I realize I’m being cryptic and annoyingly vague. Sorry – I’ll spill it soon – first Spill Post tomorrow. Have a great week, all.
by Janelle Hanchett
What I learned this week…
- I love the look of sun-kissed tan kid faces. I love the shiny gold streaks the sun brushes across their hair. I love the freckles and the tan lines. It all says “summer” to me. It reminds me of being young and free all day and sunburned, with that perfect exhaustion, that in-the-sun-all-day glow, calm and serenity.
- My kids have those sun-kissed faces right now. [Yes, I know the sun causes cancer. No, I do not make a habit of it. But damn it’s sweet for a while.]
- I no longer have insomnia. I now have wanttosleepallday-ia. It’s nice to have things back to normal. I think.

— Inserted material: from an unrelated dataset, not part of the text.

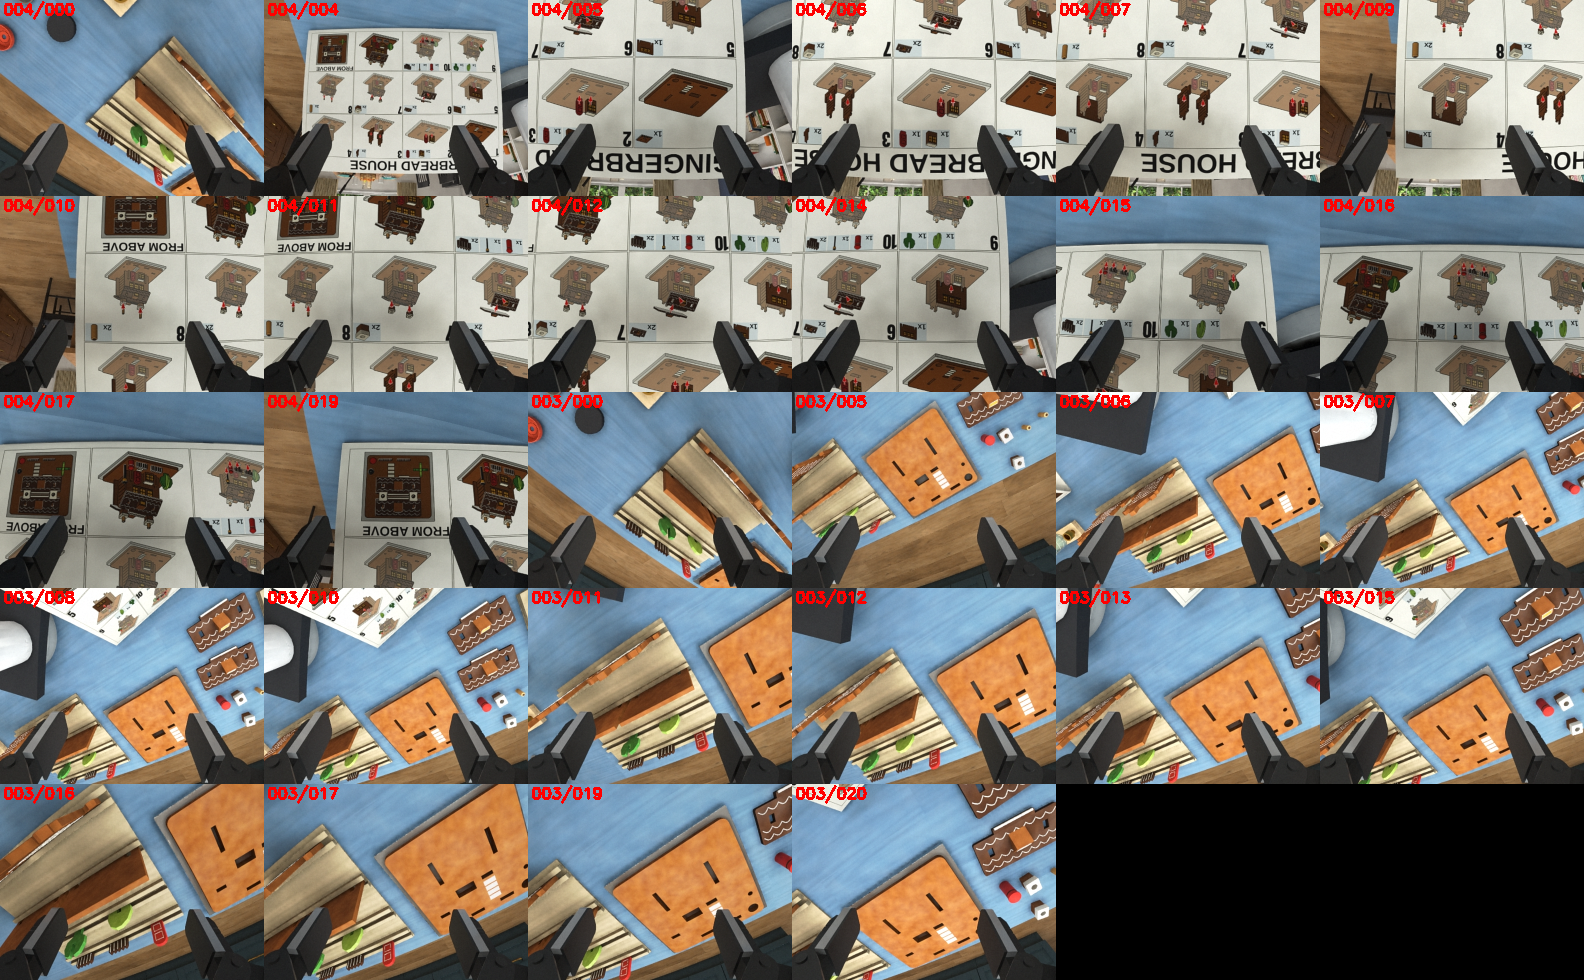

- Speaking of normal, you know what’s NOT normal? The sleep habits of mothers. Check it out. All freaking week I’m exhausted. I mean my head hits the pillow at 10:30pm and my eyes are aching my body is like lead and my attitude is really not that nice. I wake up with the baby at 5 or 6am questioning suicide. So this morning I have a chance to sleep as late as I want. As LATE AS I WANT – I could catch up on all that sleep. And what do I do? Wake up at 9am. Can’t sleep more. WHY? WHY? WHY?
- Do not talk about ghosts (not even nice ones) ever ever ever around 5-year-olds. If you do, they will suddenly be “scared.” Every night. Even though they’ve been camped on your floor for, oh, I don’t know, FOREVER, they will bump their neediness up a notch, demanding lights on and an adult presence in the room while they fade gently into safe peaceful non-ghost slumber. Fuck me I’m an idiot.
- I mean seriously who the hell talks about ghosts around their 5-year-old?!?
- My son will not pick up his messes without being asked. EVER. If you ask him, he will do one of three things: 1.) Ignore you; 2.) Fall on the ground in agony, struck suddenly immobile by a horrible stomach or head ache; 3.) Move to the area of the mess in question and roll around in it, half playing with it, half moving it around toward where it’s supposed to be.
- I have no idea what to do about #7. None. I usually just end up yelling or beating my forehead with a meat tenderizer. [That was a joke.] Suggestions welcome.
- I really want to send my kids to summer camp one week this summer, so they get to experience something cool at least once. But good god almighty it’s expensive. Shiiittt. Why do things seem so different than when I was a kid? Am I that old? We had no money, and I went to summer camp. I don’t get it.
- Next weekend we’re going camping in Lake Tahoe with some of our favorite people in the world, which I’m hoping will balance the fact that camping with an 11-month old is freaking miserable. I do not learn. I don’t.
- I don’t love mariachi music. From my house we hear it pretty much all day during weekends (our neighbors, evidently, love it). I hear it right now in fact. And no matter how long I listen to it, I don’t really dig it. Live it’s okay. Of course being forced to hear any music all freaking day long is pretty damn annoying. Oh well. More proof I belong in a nice quiet yurt in Borneo.
Have a great week.
You can't really tell how tan they are from this picture, but they are. And it's lovely.